Case Description/Methods: 34 yo M with a history of PH, ESRD on HD secondary to renal calcinosis s/p bilateral nephrectomy, GERD, who presented to the GI clinic for weight loss. Patient had endorsed 30-40 pounds of weight loss over a 3 year period. He denied nausea, vomiting, early satiety, constipation at that time. He did have occasional loose stools but no significant diarrhea. He underwent EGD for evaluation, which found thickened, firm, gastric folds and erythematous and friable duodenal bulb. Pathology from biopsies of stomach and duodenum significant for clusters of macrophages with calcium phosphate crystal deposits in the lamina propria of the stomach and duodenum. Staining for H Pylori was negative. Random duodenal biopsies were unremarkable.
Discussion: PH is a genetic disorder that leads to ESRD, among other complications, from calcium oxalate stone formation. This patient with weight loss had a calcified stomach secondary to calcium phosphate crystal deposits with known recent hypercalcemia. Patients with ESRD are prone to vascular calcification from calcium phosphate crystal deposition, but calcification of the GI tract is not a well known phenomenon in these patients. Weight loss in ESRD patients is thought to be due to protease induction from chronic inflammation as well as malnutrition. Of note, during period of weight loss patient was found to be hypercalcemic at his dialysis center and taken off of Vitamin D and Sevalemer. It is also surprising in this patient given his propensity for calcium oxalate formation,[and while this was not the crystal found, perhaps this underlying comorbidity contributed to the development of calcium phosphate crystal deposition]. This finding in this patient could implicate luminal calcium phosphate deposition of the GI tract as another contributing source for weight loss and malnutrition in ESRD patients.

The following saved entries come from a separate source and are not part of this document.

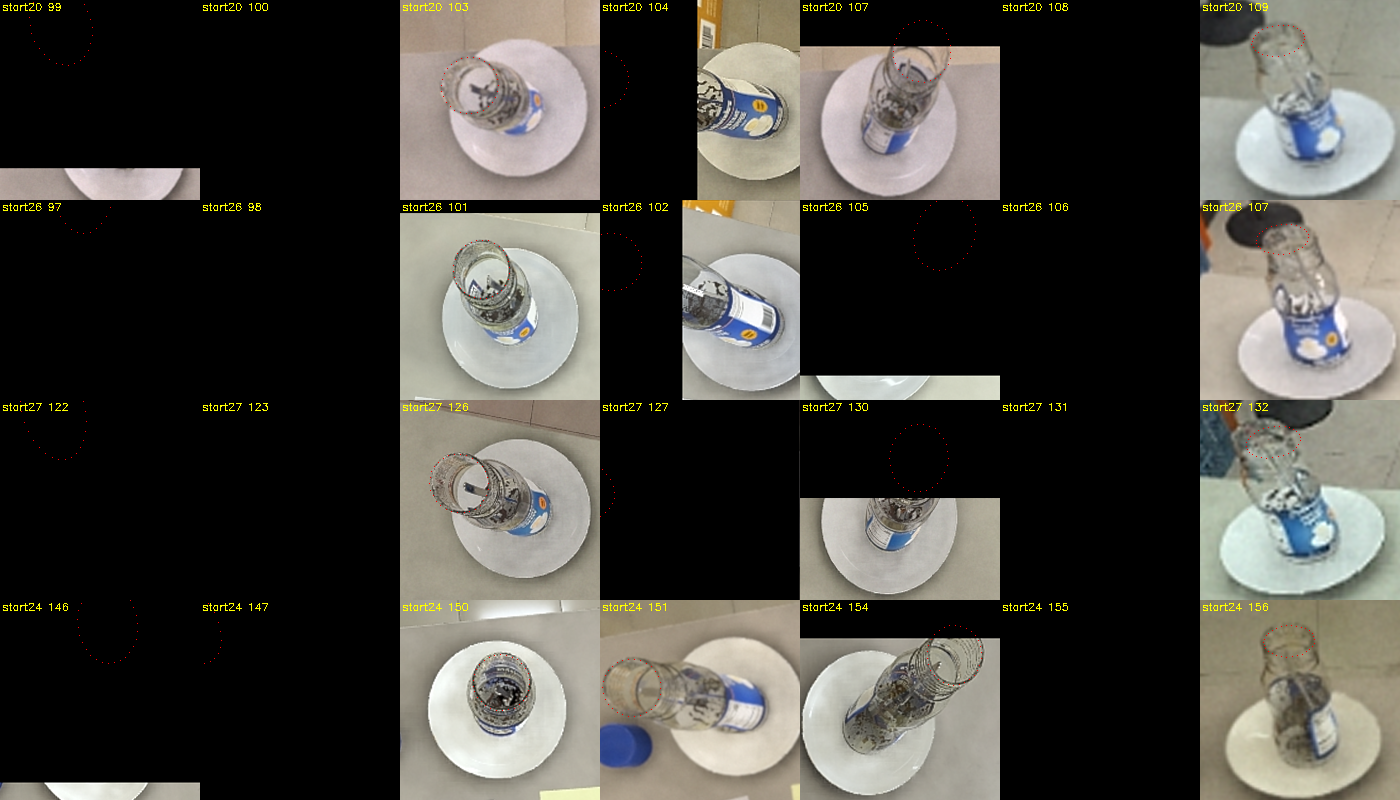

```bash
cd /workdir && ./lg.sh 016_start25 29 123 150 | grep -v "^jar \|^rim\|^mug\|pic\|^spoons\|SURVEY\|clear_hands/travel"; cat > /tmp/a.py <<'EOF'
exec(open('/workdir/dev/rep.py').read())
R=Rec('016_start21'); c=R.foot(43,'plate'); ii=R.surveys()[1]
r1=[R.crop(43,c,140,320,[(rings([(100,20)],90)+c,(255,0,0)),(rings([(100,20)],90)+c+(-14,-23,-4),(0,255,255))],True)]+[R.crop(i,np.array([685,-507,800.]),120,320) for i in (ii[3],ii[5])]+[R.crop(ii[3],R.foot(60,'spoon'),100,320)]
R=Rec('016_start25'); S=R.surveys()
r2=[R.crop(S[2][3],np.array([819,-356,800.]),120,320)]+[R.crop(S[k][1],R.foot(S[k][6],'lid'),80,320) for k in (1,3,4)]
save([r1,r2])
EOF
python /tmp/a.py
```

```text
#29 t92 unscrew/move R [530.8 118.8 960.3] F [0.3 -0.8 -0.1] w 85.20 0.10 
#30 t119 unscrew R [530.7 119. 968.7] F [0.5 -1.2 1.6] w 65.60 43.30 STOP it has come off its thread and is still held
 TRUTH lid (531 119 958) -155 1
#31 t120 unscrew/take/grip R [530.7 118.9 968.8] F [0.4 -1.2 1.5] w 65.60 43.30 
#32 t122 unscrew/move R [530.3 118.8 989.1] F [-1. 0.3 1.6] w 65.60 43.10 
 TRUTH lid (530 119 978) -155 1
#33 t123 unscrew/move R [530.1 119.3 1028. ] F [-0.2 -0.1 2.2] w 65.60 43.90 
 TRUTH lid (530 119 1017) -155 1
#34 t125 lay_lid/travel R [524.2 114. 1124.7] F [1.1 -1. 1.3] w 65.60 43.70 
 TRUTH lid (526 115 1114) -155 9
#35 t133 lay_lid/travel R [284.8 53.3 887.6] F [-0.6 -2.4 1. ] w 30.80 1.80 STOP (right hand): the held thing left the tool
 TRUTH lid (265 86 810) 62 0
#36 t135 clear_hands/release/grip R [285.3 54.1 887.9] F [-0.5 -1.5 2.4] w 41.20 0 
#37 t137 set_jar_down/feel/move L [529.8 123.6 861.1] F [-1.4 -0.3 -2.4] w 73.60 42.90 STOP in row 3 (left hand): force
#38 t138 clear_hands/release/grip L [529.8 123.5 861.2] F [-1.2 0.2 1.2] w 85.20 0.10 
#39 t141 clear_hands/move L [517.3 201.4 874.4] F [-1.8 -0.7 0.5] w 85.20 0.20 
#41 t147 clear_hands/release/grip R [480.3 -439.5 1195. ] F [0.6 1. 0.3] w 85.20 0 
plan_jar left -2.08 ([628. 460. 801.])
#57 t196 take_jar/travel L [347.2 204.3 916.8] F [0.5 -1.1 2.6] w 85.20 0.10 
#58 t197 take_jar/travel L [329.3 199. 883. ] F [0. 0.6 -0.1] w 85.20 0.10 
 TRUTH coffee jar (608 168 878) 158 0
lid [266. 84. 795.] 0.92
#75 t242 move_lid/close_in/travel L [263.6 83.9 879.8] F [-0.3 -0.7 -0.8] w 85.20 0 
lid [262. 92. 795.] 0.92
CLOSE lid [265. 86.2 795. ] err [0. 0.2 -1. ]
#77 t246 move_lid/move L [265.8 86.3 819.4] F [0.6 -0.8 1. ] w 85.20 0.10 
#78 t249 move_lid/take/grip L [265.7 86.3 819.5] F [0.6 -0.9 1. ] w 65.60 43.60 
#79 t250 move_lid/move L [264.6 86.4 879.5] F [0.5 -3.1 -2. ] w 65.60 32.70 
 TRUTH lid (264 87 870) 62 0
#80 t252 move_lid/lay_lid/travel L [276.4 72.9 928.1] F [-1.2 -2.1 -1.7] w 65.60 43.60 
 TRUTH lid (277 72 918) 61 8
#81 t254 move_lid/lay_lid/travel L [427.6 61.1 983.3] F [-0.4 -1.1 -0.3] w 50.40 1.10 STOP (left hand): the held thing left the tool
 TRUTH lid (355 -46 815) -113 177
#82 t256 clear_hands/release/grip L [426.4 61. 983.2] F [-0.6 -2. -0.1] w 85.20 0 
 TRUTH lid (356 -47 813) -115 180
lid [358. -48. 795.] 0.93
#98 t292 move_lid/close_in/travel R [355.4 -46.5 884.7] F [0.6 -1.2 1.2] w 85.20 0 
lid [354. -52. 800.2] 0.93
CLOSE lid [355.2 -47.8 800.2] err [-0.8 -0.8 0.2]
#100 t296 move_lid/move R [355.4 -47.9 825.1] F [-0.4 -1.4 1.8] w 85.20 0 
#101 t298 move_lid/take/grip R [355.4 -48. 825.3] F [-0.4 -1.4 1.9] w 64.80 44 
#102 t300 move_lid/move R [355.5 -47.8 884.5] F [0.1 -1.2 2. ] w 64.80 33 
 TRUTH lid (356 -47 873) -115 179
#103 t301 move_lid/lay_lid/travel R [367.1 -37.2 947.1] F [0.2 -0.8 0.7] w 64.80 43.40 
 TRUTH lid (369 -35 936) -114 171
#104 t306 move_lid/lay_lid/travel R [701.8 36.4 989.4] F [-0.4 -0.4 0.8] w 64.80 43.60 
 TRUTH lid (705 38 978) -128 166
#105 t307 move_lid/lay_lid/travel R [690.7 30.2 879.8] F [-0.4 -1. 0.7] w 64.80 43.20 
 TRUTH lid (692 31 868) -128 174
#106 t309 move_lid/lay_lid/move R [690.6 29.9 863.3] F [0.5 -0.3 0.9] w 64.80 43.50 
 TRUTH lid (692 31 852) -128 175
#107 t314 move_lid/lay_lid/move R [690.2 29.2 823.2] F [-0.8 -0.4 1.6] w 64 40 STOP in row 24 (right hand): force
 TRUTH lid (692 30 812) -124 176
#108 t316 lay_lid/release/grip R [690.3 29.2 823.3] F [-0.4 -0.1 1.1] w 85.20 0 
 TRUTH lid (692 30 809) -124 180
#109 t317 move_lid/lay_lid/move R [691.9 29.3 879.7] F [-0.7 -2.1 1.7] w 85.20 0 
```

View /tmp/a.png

Disclosures: Matthew Eganhouse indicated no relevant financial relationships. Salina Lee indicated no relevant financial relationships.
Matthew M. Eganhouse, MD, Salina Lee, MD. P2054 - Gastrointestinal Calcium Phosphate Crystal Deposition in a Patient With Primary Hyperoxaluria, ACG 2021 Annual Scientific Meeting Abstracts. Las Vegas, Nevada: American College of Gastroenterology.